歩行器を使う高齢者のトイレには、看護師が必ず付き添い、転倒事故などを防ぐ

 福岡市博多区の安部整形外科の火災は、当直看護師が1人きりの未明に起きた。ベッド数19以下の有床診療所に夜間当直の看護師を置く義務はないが、それなくして「静かな夜」を送れない高齢の患者は増えるばかりだ。

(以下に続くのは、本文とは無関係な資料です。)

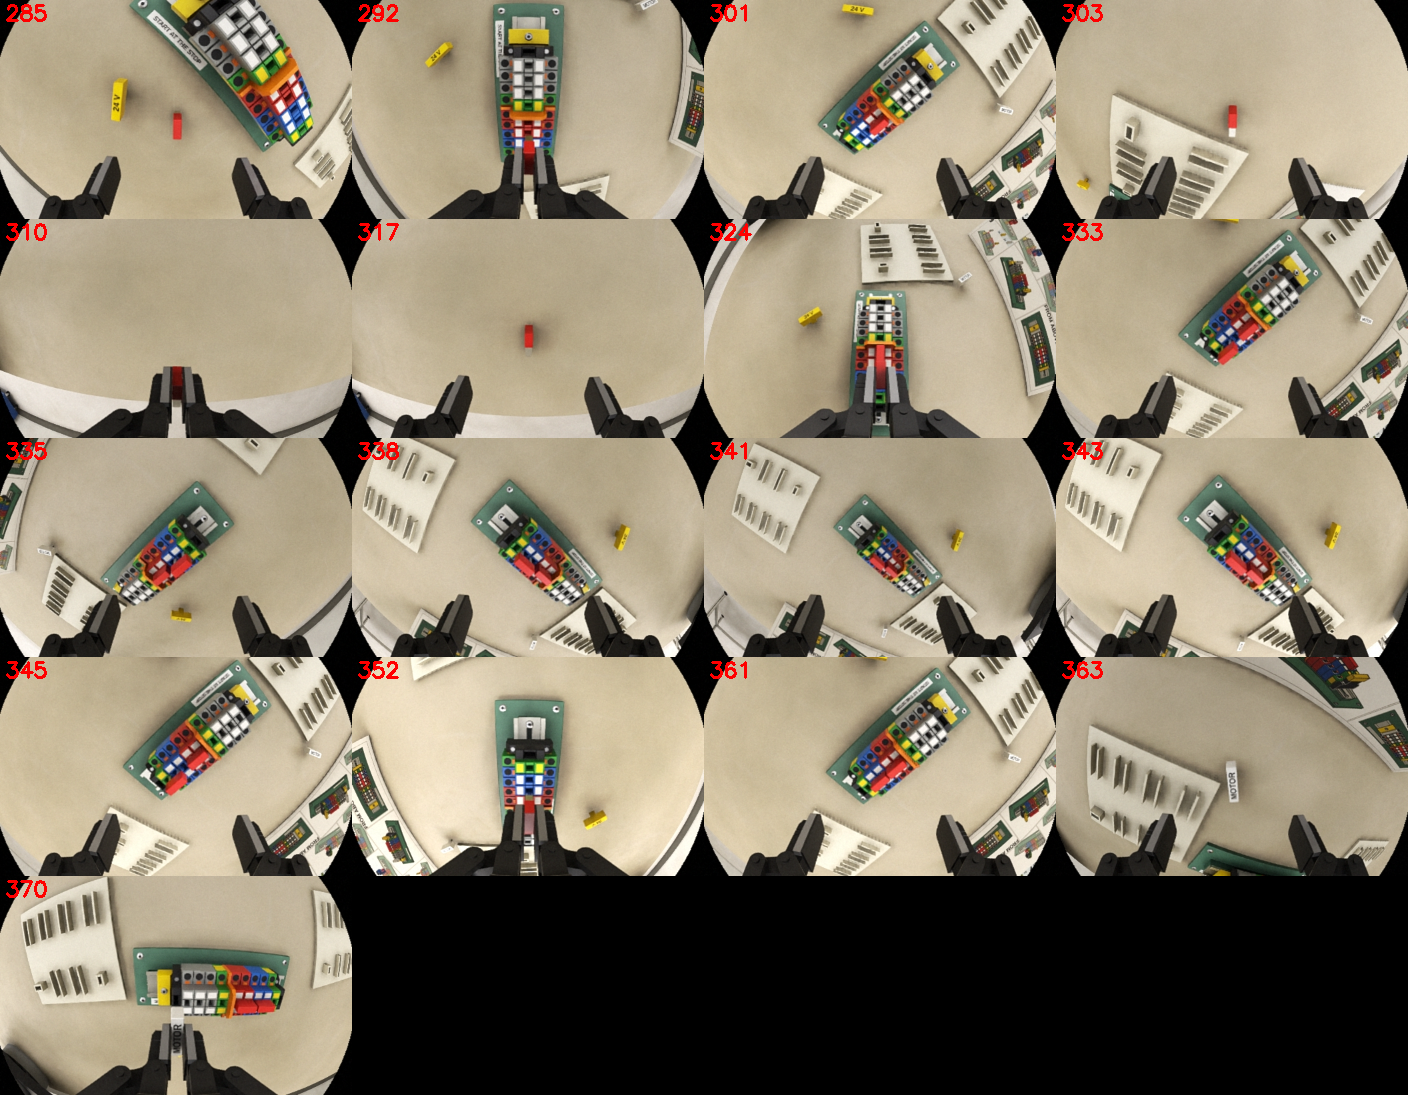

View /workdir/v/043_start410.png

認知症、寝たきり、独り暮らし…。当直看護師の仕事を通して有床診療所の実像を取材した。

 17日午後10時。既に病室8室の明かりは消えていた。福岡市中央区笹丘の松本整形外科(3階建て)。看護師長の橋本里子さん(45)は、1人で夜間当直する准看護師の甲斐真澄さん(23)と引き継ぎを始めた。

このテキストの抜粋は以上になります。